The light was finally peeking through which I never thought was possible before. My son was also finally starting to do better, move forward, and he has been much, much happier! He will never be completely independent, but he has a future, there is hope of some kind. Whereas if he stayed at home, he would have not been able to contribute anything to society at all.

I finally began to get a hold of my mental health. I have depression, I will not be free from it because it is an illness that needs to be taken more seriously. But I am in therapy and have been for a while, and I am in control of it. It is not controlling me as it did when I was severely burned out.

However, I am also not oblivious to the fact that as the new decade approaches, there will be a whole net set of challenges waiting for me.

I am not getting younger, and neither are my parents. Since they are in their early 70s now, guess what I am expecting to happen later this decade. I will need to start looking after their well-being.
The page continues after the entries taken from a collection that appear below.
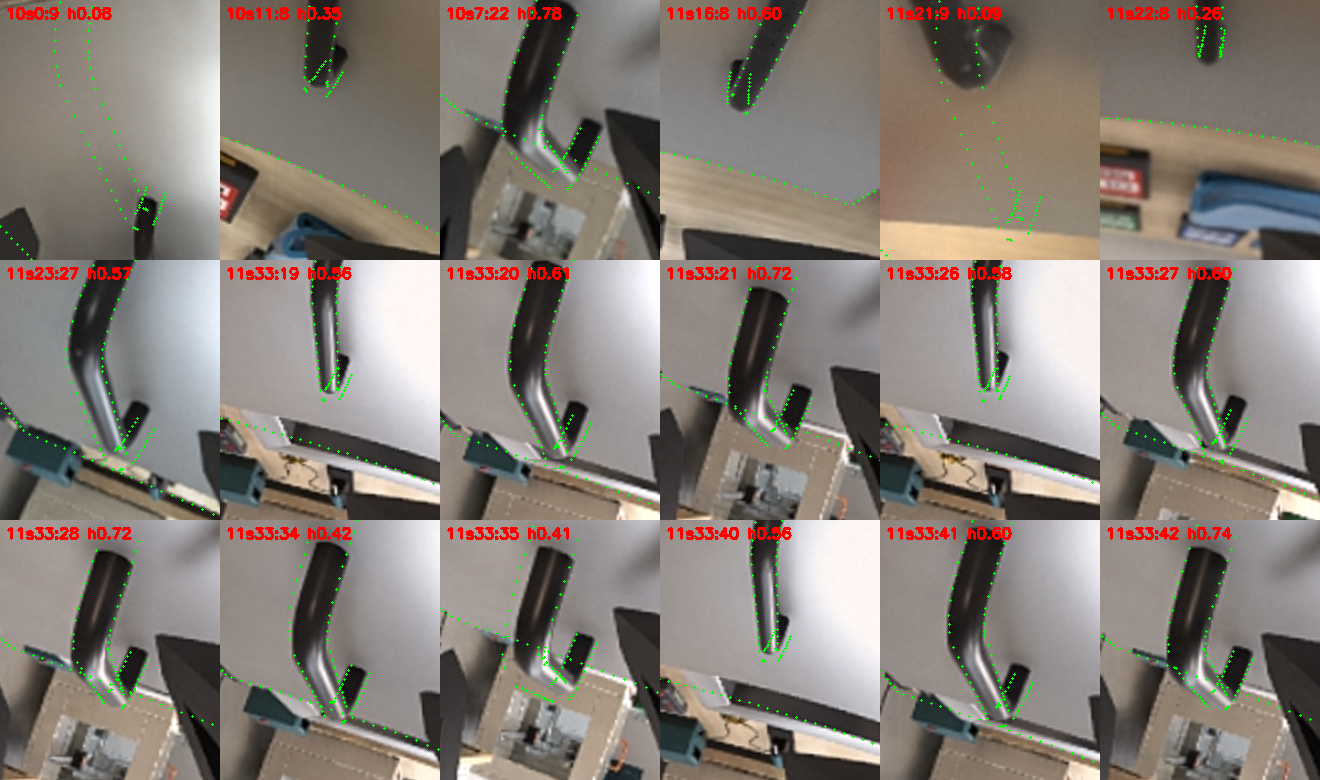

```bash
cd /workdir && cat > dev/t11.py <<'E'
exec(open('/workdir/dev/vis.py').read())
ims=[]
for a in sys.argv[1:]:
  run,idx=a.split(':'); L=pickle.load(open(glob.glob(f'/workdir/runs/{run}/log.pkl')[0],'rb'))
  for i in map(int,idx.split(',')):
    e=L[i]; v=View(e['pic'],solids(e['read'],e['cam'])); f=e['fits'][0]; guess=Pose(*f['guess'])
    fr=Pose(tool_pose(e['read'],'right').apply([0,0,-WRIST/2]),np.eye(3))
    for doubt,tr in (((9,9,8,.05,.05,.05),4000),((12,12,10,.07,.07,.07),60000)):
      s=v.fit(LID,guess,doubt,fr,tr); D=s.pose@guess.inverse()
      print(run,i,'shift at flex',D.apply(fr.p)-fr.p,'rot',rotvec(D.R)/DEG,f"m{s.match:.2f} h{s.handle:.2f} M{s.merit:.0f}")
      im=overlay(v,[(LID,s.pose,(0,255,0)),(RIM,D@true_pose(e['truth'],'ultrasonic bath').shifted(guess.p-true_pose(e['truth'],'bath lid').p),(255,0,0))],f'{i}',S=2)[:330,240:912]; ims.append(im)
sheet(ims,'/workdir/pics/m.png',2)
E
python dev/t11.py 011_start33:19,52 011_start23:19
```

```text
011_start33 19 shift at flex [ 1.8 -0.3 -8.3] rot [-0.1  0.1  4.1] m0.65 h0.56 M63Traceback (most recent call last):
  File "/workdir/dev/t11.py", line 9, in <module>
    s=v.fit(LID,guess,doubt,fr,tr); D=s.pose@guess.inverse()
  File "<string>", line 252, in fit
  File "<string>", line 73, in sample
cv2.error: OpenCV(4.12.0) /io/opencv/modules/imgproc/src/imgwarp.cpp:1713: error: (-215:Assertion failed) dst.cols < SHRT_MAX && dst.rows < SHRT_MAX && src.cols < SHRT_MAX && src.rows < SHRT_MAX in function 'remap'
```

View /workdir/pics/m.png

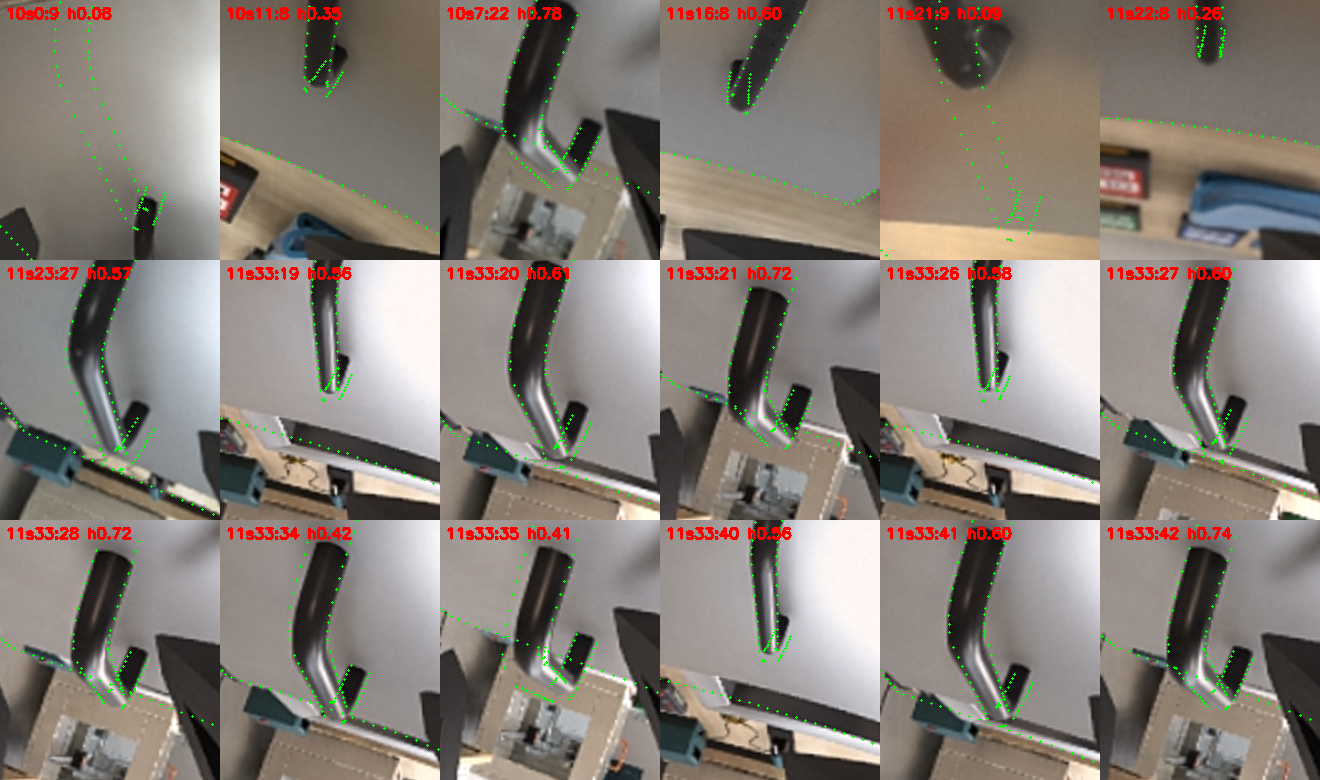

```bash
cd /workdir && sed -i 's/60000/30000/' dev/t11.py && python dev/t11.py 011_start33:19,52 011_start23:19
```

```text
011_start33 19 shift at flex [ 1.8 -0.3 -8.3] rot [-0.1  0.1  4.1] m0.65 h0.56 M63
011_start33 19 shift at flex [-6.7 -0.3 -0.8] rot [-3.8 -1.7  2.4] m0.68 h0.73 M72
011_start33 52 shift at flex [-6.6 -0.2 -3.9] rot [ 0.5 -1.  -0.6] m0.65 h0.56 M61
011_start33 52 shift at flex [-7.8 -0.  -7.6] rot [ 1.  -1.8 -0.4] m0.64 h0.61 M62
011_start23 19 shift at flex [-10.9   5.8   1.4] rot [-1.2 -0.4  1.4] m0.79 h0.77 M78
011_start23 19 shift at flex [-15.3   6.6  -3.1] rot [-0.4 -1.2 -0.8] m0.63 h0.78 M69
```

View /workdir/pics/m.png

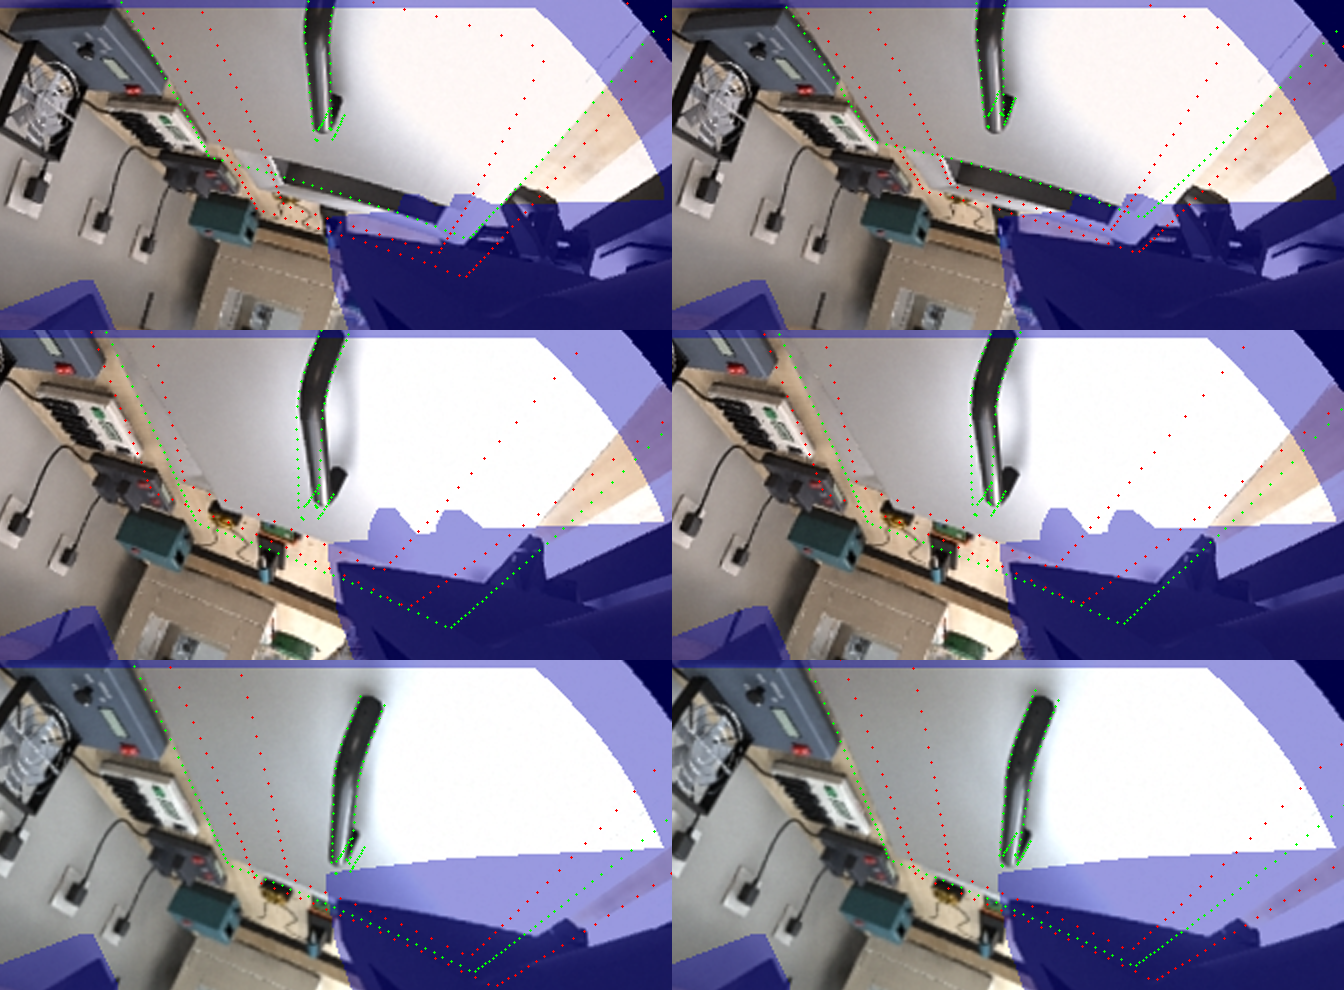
However, at the same time, I am not naturally a caregiver. They are aware of this. I will make sure they get the right care if needed even though I will not do anything physically. They don’t expect me to. Even so, it will be a stressor, but I am expecting it.

That is what makes it different. I had hoped last decade, that my son would improve as he got older. But the opposite happened. It was not just physically hard but it was disheartening.

However, he is in a good place now, and I am here to advocate for other parents who are in the shoes that I was in this past decade. They receive unfair judgment. They are constantly thrown under the bus. Their voices are ignored. It is time they need to be heard. This is why I created this new site https://special-needs-parents-lives-matter.com!

This will not be another blog sharing platitudes for special needs parents how they must find time for self-care (that is a big joke), or tell them to be positive no matter how stressed they are. This blog will share the realities of what parents of children with severe or complex special needs go through on a day to day basis.

This will once and for all be something that will not be demeaning to them because face it, a lot of the stuff out there is very demeaning to special needs parents. And it will share the ugly realities that are often covered under the rug. I am all about removing stigmas as I have been advocating for mental health for that reason. Well, I am advocating for these parents too. I will be continuing to bust stigmas in 2020 and it appears I have a lot of work on my hands.